Minimalist in décor and wrapped entirely in glass, with brown
leather
chairs and track lighting and tables set with little bonsai trees,
Arbolaga-gaña
presents its
cuisine artfully: a creamy cheese soup was well spiced and buoyed with
wild mushrooms (13€); garlic-soaked squab (19€) was roasted pink and
sauced with
its own pan juices; and dessert was a tour de force of nine fragile
layers of pastry, sweet cheese and white chocolate
(5.50€).
During our trip we did not find much in
the way of
so-called "molecular cuisine" of the kind pioneered by Spanish chef
Ferran Adria, but one new place did stand out as worth keeping an eye
on
for this kind of daring--Eneko Atxa Azurmendi,
about 15 minutes' drive from Bilbao in Larrabetzu.
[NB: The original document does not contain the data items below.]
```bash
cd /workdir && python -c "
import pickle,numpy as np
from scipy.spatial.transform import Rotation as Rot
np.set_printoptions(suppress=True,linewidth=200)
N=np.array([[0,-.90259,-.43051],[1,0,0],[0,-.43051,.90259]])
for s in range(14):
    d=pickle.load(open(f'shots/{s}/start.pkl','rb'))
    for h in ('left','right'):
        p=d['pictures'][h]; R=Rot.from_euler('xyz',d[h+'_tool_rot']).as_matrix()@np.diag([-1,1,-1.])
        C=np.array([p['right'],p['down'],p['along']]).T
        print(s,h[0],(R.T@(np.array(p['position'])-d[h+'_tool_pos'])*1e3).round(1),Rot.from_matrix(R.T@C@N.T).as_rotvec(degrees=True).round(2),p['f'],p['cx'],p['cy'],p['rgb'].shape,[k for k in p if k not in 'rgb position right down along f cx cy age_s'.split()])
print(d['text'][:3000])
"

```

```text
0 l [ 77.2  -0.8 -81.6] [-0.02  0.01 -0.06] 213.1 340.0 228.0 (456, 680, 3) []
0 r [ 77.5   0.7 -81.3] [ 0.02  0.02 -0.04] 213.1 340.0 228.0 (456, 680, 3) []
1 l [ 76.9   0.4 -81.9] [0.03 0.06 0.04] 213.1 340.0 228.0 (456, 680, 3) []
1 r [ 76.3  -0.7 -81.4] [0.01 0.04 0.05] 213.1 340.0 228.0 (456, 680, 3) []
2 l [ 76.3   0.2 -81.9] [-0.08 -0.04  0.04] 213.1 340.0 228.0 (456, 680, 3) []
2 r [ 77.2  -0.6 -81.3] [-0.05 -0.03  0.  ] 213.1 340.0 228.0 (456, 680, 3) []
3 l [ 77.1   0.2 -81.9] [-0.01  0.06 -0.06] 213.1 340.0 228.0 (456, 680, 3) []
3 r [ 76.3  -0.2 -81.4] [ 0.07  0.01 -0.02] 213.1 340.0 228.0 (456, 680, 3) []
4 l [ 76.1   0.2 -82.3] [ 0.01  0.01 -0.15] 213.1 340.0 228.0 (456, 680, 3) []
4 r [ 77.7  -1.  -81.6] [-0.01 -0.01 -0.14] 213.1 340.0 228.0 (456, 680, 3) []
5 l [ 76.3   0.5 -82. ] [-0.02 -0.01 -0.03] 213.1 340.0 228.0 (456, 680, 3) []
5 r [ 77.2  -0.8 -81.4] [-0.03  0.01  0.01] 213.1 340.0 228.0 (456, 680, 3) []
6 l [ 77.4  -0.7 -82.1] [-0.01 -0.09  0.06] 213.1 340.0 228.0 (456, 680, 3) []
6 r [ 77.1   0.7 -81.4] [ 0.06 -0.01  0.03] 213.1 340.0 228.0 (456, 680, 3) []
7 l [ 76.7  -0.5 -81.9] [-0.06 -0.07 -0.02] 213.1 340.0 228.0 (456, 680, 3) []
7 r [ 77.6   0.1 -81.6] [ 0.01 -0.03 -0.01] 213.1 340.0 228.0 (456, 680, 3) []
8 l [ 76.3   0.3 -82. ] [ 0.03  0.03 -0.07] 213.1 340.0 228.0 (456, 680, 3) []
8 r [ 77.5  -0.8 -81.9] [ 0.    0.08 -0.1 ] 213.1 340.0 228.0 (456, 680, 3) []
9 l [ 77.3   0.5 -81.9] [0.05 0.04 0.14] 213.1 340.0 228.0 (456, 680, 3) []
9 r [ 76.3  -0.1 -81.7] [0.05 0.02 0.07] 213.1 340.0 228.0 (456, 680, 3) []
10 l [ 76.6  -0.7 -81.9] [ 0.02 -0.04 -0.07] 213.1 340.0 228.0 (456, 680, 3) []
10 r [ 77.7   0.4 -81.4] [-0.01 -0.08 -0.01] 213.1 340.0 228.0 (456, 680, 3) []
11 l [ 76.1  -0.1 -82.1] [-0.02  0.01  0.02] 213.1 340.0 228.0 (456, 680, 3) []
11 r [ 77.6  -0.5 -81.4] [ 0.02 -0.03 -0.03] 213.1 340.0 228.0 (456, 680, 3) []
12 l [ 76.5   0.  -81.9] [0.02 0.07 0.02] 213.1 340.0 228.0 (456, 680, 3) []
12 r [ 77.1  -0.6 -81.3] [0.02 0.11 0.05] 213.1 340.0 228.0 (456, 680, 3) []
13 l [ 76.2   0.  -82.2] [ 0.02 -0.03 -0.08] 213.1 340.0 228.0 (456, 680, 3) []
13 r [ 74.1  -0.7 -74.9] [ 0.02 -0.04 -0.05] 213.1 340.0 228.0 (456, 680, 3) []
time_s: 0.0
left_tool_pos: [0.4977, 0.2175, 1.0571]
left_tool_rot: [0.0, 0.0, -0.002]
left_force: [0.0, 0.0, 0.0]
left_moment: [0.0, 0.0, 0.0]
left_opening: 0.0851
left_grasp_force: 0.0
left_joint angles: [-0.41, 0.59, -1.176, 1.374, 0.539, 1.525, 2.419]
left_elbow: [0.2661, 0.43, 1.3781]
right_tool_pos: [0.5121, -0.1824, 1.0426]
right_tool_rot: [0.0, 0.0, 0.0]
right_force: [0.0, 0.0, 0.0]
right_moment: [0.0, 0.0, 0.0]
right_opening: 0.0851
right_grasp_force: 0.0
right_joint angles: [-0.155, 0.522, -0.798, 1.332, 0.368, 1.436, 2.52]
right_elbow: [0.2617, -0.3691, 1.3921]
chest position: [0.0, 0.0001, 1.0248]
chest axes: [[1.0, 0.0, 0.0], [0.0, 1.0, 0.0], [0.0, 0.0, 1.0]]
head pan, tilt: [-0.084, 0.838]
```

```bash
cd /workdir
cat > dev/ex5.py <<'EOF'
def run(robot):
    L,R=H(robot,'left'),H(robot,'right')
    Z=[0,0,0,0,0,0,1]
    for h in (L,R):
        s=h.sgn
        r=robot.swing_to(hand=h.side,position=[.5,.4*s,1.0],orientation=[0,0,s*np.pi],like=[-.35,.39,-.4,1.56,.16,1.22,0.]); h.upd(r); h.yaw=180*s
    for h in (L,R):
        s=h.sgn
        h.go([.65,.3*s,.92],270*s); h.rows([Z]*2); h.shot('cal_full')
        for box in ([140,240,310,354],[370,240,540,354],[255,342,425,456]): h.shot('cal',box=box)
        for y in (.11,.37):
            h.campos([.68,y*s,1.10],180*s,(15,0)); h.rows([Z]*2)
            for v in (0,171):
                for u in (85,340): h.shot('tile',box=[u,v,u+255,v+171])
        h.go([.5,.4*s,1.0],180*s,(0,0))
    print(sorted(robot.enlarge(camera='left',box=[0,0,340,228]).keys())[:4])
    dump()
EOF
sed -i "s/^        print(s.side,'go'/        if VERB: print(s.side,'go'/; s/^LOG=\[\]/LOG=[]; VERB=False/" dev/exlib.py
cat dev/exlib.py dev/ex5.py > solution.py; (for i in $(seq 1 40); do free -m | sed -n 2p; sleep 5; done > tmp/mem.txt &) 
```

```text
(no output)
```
Here, within
an
ultramodern corporate meeting complex and txakoli winery, young,
handsome Chef Azurmendi (below)
works within a kitchen that reminds you as much of a hospital lab as a
cooking spot, and in fact, he showed us how he uses a centrifuge to
concentrate his sauces.
My
wife and I dined, at a good pace, on nine of his dishes, fusionary, but
none as contrived as some of the extravagant molecular cuisine in
Spain
is, but more a canny balance of traditions and modernism,
evident in dishes like Azumendi's "ecological" egg injected with a hot
infusion of baby squid; lobster with aromatic herbs and smoked tea;
pink pigeon cooked over cherrywood; and dazzling chocolate desserts.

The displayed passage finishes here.